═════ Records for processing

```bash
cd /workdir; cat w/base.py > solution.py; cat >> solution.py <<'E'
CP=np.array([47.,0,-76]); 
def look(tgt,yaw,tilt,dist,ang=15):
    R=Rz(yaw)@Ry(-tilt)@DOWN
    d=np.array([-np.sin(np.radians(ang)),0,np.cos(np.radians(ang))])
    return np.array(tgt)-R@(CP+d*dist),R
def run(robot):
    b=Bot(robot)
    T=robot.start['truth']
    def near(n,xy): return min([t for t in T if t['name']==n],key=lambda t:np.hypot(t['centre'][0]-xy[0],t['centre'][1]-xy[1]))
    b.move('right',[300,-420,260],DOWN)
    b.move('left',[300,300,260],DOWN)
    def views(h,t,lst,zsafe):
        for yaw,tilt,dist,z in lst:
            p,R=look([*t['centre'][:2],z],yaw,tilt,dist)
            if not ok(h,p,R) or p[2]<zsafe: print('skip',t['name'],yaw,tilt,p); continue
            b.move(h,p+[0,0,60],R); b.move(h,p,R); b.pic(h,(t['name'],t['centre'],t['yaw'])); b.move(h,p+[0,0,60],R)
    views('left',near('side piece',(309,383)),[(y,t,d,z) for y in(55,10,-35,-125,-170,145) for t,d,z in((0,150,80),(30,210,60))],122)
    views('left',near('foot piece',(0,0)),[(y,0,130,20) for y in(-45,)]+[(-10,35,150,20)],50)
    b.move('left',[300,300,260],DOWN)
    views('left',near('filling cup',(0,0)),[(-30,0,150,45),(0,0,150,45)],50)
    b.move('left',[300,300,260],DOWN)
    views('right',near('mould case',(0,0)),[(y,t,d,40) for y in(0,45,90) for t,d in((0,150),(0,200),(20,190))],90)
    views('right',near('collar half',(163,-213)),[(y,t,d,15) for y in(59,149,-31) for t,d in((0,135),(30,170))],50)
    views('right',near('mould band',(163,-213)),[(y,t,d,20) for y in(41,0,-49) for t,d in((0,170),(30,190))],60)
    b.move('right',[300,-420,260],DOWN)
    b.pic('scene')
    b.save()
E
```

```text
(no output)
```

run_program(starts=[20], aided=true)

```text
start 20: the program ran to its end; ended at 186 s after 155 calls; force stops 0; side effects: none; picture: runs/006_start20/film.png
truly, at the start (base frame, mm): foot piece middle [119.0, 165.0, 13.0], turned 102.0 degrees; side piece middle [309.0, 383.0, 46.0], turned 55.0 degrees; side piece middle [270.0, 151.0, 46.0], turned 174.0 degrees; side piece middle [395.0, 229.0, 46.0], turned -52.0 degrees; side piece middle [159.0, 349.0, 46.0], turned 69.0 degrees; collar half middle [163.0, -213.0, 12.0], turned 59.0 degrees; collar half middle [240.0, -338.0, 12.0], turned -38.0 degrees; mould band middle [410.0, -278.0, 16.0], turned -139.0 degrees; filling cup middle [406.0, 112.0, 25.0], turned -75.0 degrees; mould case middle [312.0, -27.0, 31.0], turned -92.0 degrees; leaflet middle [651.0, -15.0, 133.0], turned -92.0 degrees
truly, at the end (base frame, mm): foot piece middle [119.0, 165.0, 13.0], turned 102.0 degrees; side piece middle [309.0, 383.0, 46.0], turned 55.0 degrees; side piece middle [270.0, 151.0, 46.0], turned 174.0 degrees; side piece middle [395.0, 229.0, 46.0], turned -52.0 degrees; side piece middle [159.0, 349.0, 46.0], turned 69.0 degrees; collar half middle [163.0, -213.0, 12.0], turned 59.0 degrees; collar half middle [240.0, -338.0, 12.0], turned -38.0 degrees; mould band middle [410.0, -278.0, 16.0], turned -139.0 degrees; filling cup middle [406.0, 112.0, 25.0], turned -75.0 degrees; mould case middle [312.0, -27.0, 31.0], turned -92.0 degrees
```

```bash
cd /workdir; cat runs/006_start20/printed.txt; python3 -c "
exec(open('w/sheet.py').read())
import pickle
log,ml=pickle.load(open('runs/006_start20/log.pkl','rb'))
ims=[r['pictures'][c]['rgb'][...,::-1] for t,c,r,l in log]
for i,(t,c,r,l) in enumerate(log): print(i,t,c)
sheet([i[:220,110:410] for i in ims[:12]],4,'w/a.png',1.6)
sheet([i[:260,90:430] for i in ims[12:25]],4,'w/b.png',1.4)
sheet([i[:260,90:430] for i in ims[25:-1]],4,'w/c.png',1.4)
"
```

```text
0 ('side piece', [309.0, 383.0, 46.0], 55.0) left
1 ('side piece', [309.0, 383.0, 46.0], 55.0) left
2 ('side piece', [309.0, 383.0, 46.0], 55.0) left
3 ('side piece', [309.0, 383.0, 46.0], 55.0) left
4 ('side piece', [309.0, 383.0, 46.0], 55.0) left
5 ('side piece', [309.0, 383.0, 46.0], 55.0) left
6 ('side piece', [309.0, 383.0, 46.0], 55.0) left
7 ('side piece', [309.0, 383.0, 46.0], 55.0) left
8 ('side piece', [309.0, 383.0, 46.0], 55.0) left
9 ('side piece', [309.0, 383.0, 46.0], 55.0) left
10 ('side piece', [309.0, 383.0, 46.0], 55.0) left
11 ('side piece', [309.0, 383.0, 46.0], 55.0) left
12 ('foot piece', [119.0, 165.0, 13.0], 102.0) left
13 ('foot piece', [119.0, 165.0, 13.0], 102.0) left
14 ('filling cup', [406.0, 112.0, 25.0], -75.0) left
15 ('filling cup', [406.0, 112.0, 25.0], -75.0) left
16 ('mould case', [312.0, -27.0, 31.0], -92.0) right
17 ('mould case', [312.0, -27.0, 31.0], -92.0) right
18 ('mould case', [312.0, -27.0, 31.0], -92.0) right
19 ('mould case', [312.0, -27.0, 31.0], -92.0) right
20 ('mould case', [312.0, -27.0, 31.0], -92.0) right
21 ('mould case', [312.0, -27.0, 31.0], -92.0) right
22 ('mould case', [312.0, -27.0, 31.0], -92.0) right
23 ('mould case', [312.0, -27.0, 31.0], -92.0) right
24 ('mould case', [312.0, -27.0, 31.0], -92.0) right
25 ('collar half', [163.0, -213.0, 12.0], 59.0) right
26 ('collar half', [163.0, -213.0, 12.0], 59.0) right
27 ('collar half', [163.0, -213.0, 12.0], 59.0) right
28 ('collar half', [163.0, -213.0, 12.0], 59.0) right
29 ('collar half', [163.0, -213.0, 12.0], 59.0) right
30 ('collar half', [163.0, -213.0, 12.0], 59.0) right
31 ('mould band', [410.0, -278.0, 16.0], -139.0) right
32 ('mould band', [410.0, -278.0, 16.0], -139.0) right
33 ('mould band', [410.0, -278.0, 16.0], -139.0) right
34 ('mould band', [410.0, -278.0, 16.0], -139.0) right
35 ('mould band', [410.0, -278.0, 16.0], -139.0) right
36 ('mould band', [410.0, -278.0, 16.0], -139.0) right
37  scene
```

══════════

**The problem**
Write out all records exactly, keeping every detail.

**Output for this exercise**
```bash
cd /workdir; cat w/base.py > solution.py; cat >> solution.py <<'E'
CP=np.array([47.,0,-76]); 
def look(tgt,yaw,tilt,dist,ang=15):
    R=Rz(yaw)@Ry(-tilt)@DOWN
    d=np.array([-np.sin(np.radians(ang)),0,np.cos(np.radians(ang))])
    return np.array(tgt)-R@(CP+d*dist),R
def run(robot):
    b=Bot(robot)
    T=robot.start['truth']
    def near(n,xy): return min([t for t in T if t['name']==n],key=lambda t:np.hypot(t['centre'][0]-xy[0],t['centre'][1]-xy[1]))
    b.move('right',[300,-420,260],DOWN)
    b.move('left',[300,300,260],DOWN)
    def views(h,t,lst,zsafe):
        for yaw,tilt,dist,z in lst:
            p,R=look([*t['centre'][:2],z],yaw,tilt,dist)
            if not ok(h,p,R) or p[2]<zsafe: print('skip',t['name'],yaw,tilt,p); continue
            b.move(h,p+[0,0,60],R); b.move(h,p,R); b.pic(h,(t['name'],t['centre'],t['yaw'])); b.move(h,p+[0,0,60],R)
    views('left',near('side piece',(309,383)),[(y,t,d,z) for y in(55,10,-35,-125,-170,145) for t,d,z in((0,150,80),(30,210,60))],122)
    views('left',near('foot piece',(0,0)),[(y,0,130,20) for y in(-45,)]+[(-10,35,150,20)],50)
    b.move('left',[300,300,260],DOWN)
    views('left',near('filling cup',(0,0)),[(-30,0,150,45),(0,0,150,45)],50)
    b.move('left',[300,300,260],DOWN)
    views('right',near('mould case',(0,0)),[(y,t,d,40) for y in(0,45,90) for t,d in((0,150),(0,200),(20,190))],90)
    views('right',near('collar half',(163,-213)),[(y,t,d,15) for y in(59,149,-31) for t,d in((0,135),(30,170))],50)
    views('right',near('mould band',(163,-213)),[(y,t,d,20) for y in(41,0,-49) for t,d in((0,170),(30,190))],60)
    b.move('right',[300,-420,260],DOWN)
    b.pic('scene')
    b.save()
E
```

```text
(no output)
```

run_program(starts=[20], aided=true)

```text
start 20: the program ran to its end; ended at 186 s after 155 calls; force stops 0; side effects: none; picture: runs/006_start20/film.png
truly, at the start (base frame, mm): foot piece middle [119.0, 165.0, 13.0], turned 102.0 degrees; side piece middle [309.0, 383.0, 46.0], turned 55.0 degrees; side piece middle [270.0, 151.0, 46.0], turned 174.0 degrees; side piece middle [395.0, 229.0, 46.0], turned -52.0 degrees; side piece middle [159.0, 349.0, 46.0], turned 69.0 degrees; collar half middle [163.0, -213.0, 12.0], turned 59.0 degrees; collar half middle [240.0, -338.0, 12.0], turned -38.0 degrees; mould band middle [410.0, -278.0, 16.0], turned -139.0 degrees; filling cup middle [406.0, 112.0, 25.0], turned -75.0 degrees; mould case middle [312.0, -27.0, 31.0], turned -92.0 degrees; leaflet middle [651.0, -15.0, 133.0], turned -92.0 degrees
truly, at the end (base frame, mm): foot piece middle [119.0, 165.0, 13.0], turned 102.0 degrees; side piece middle [309.0, 383.0, 46.0], turned 55.0 degrees; side piece middle [270.0, 151.0, 46.0], turned 174.0 degrees; side piece middle [395.0, 229.0, 46.0], turned -52.0 degrees; side piece middle [159.0, 349.0, 46.0], turned 69.0 degrees; collar half middle [163.0, -213.0, 12.0], turned 59.0 degrees; collar half middle [240.0, -338.0, 12.0], turned -38.0 degrees; mould band middle [410.0, -278.0, 16.0], turned -139.0 degrees; filling cup middle [406.0, 112.0, 25.0], turned -75.0 degrees; mould case middle [312.0, -27.0, 31.0], turned -92.0 degrees
```

```bash
cd /workdir; cat runs/006_start20/printed.txt; python3 -c "
exec(open('w/sheet.py').read())
import pickle
log,ml=pickle.load(open('runs/006_start20/log.pkl','rb'))
ims=[r['pictures'][c]['rgb'][...,::-1] for t,c,r,l in log]
for i,(t,c,r,l) in enumerate(log): print(i,t,c)
sheet([i[:220,110:410] for i in ims[:12]],4,'w/a.png',1.6)
sheet([i[:260,90:430] for i in ims[12:25]],4,'w/b.png',1.4)
sheet([i[:260,90:430] for i in ims[25:-1]],4,'w/c.png',1.4)
"
```

```text
0 ('side piece', [309.0, 383.0, 46.0], 55.0) left
1 ('side piece', [309.0, 383.0, 46.0], 55.0) left
2 ('side piece', [309.0, 383.0, 46.0], 55.0) left
3 ('side piece', [309.0, 383.0, 46.0], 55.0) left
4 ('side piece', [309.0, 383.0, 46.0], 55.0) left
5 ('side piece', [309.0, 383.0, 46.0], 55.0) left
6 ('side piece', [309.0, 383.0, 46.0], 55.0) left
7 ('side piece', [309.0, 383.0, 46.0], 55.0) left
8 ('side piece', [309.0, 383.0, 46.0], 55.0) left
9 ('side piece', [309.0, 383.0, 46.0], 55.0) left
10 ('side piece', [309.0, 383.0, 46.0], 55.0) left
11 ('side piece', [309.0, 383.0, 46.0], 55.0) left
12 ('foot piece', [119.0, 165.0, 13.0], 102.0) left
13 ('foot piece', [119.0, 165.0, 13.0], 102.0) left
14 ('filling cup', [406.0, 112.0, 25.0], -75.0) left
15 ('filling cup', [406.0, 112.0, 25.0], -75.0) left
16 ('mould case', [312.0, -27.0, 31.0], -92.0) right
17 ('mould case', [312.0, -27.0, 31.0], -92.0) right
18 ('mould case', [312.0, -27.0, 31.0], -92.0) right
19 ('mould case', [312.0, -27.0, 31.0], -92.0) right
20 ('mould case', [312.0, -27.0, 31.0], -92.0) right
21 ('mould case', [312.0, -27.0, 31.0], -92.0) right
22 ('mould case', [312.0, -27.0, 31.0], -92.0) right
23 ('mould case', [312.0, -27.0, 31.0], -92.0) right
24 ('mould case', [312.0, -27.0, 31.0], -92.0) right
25 ('collar half', [163.0, -213.0, 12.0], 59.0) right
26 ('collar half', [163.0, -213.0, 12.0], 59.0) right
27 ('collar half', [163.0, -213.0, 12.0], 59.0) right
28 ('collar half', [163.0, -213.0, 12.0], 59.0) right
29 ('collar half', [163.0, -213.0, 12.0], 59.0) right
30 ('collar half', [163.0, -213.0, 12.0], 59.0) right
31 ('mould band', [410.0, -278.0, 16.0], -139.0) right
32 ('mould band', [410.0, -278.0, 16.0], -139.0) right
33 ('mould band', [410.0, -278.0, 16.0], -139.0) right
34 ('mould band', [410.0, -278.0, 16.0], -139.0) right
35 ('mould band', [410.0, -278.0, 16.0], -139.0) right
36 ('mould band', [410.0, -278.0, 16.0], -139.0) right
37  scene
```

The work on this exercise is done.